今日はワインを傾けてヒカルが作ったつまみを食べつつ互いに近況を報告し合っていたら、いつの間にか日付が変わっていた。
「あ……ソー、そろそろ寝よう?」
「……ヒカル、明日は大学は休みなのでは無かったか?」
「そ、そうなんだけど……」
酔いが回り始めた頭を押さえながら、ソファに体を預けていたヒカルは体を起こそうとする。しかし胴に手を回してくるソーがのしかかって来るので体がすぐソファに沈む羽目になる。
「早く寝ないと、体に悪いんだよ?」
「む、そうなのか。だが私には関係ない」
「僕には関係あるんだってば」
「そうか……すまん」
ソーがソファに手を付いて体を起こすと、ちょうどソーの身体の下にヒカルがすっぽり収まる形になった。自分に覆いかぶさるソーを見ながら、ヒカルは酔いで思考能力が低下しつつある頭でソーの頬に手を伸ばした。

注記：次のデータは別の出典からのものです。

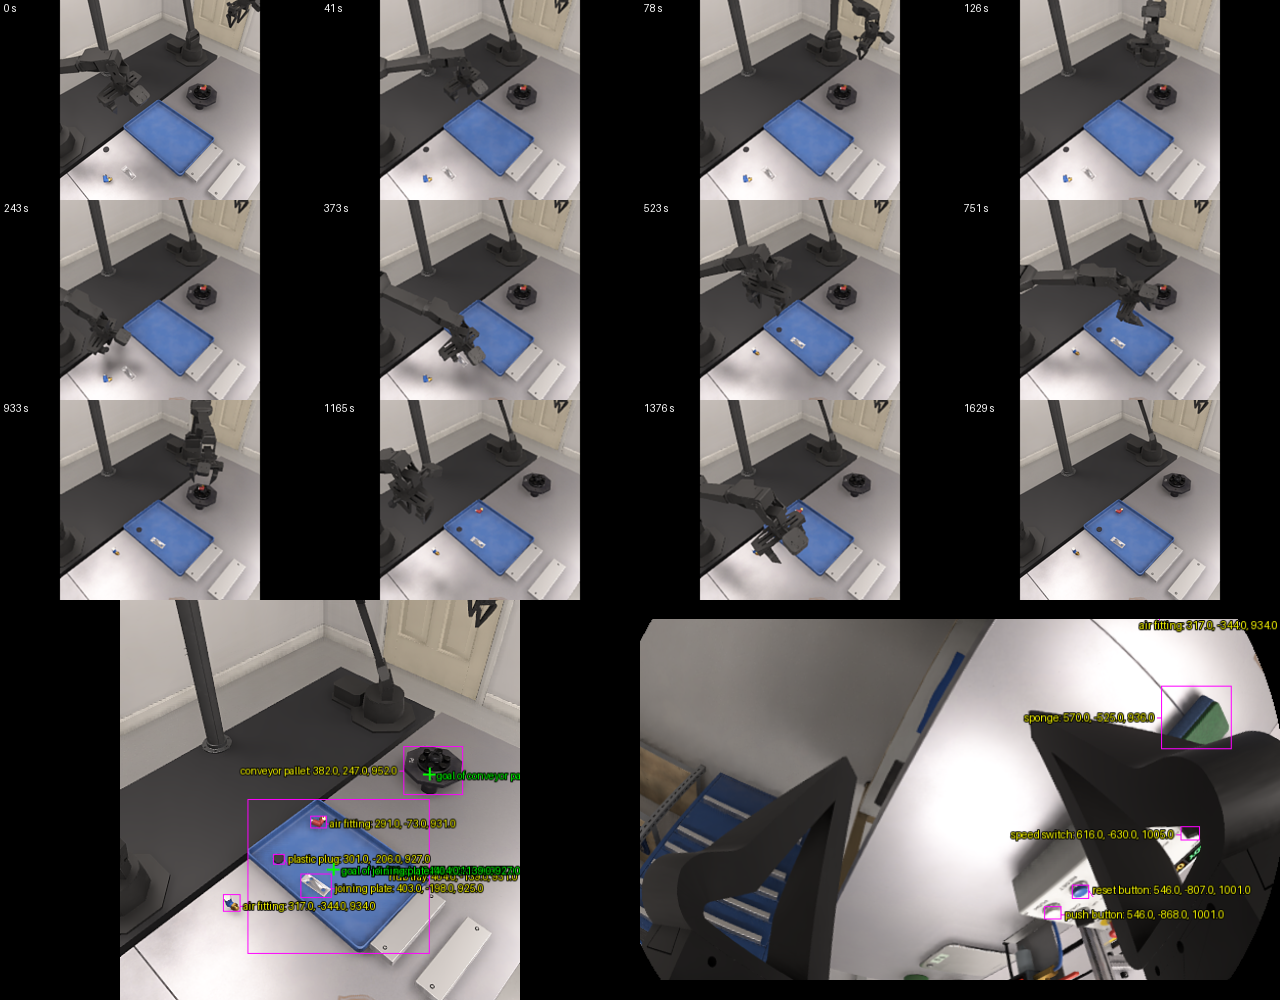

一方でソーは、自分の頬に触れたヒカルの指先の感触に目を細め、自分もヒカルの頬を優しく撫でた。ヒカルは気持ちよさそうに目を細めてソーの手の中に顔を摺り寄せる。その頬が僅かに赤いのを見て、ヒカルが少し酔っているのだと判断する。
「……ソーの手、大きくて温かいね」
「そうか」
「お皿とか、洗わなきゃ……」
「私がやっておく。ヒカルは寝る準備をしろ」
「うん……」
ソーがヒカルの上からどくと、ヒカルはゆっくりと体を起こした。ソファから立ち上がったヒカルは洗面所へ向かう。ヒカルは酒に弱いわけでは無いが、強いということも無い。それでも酔うまで飲むことはなかなか無いと本人は言うが、ソーと一緒に飲んでいる時はだいたい酔う。しかし今日はいつも以上に酔いが深いように、ソーには見える。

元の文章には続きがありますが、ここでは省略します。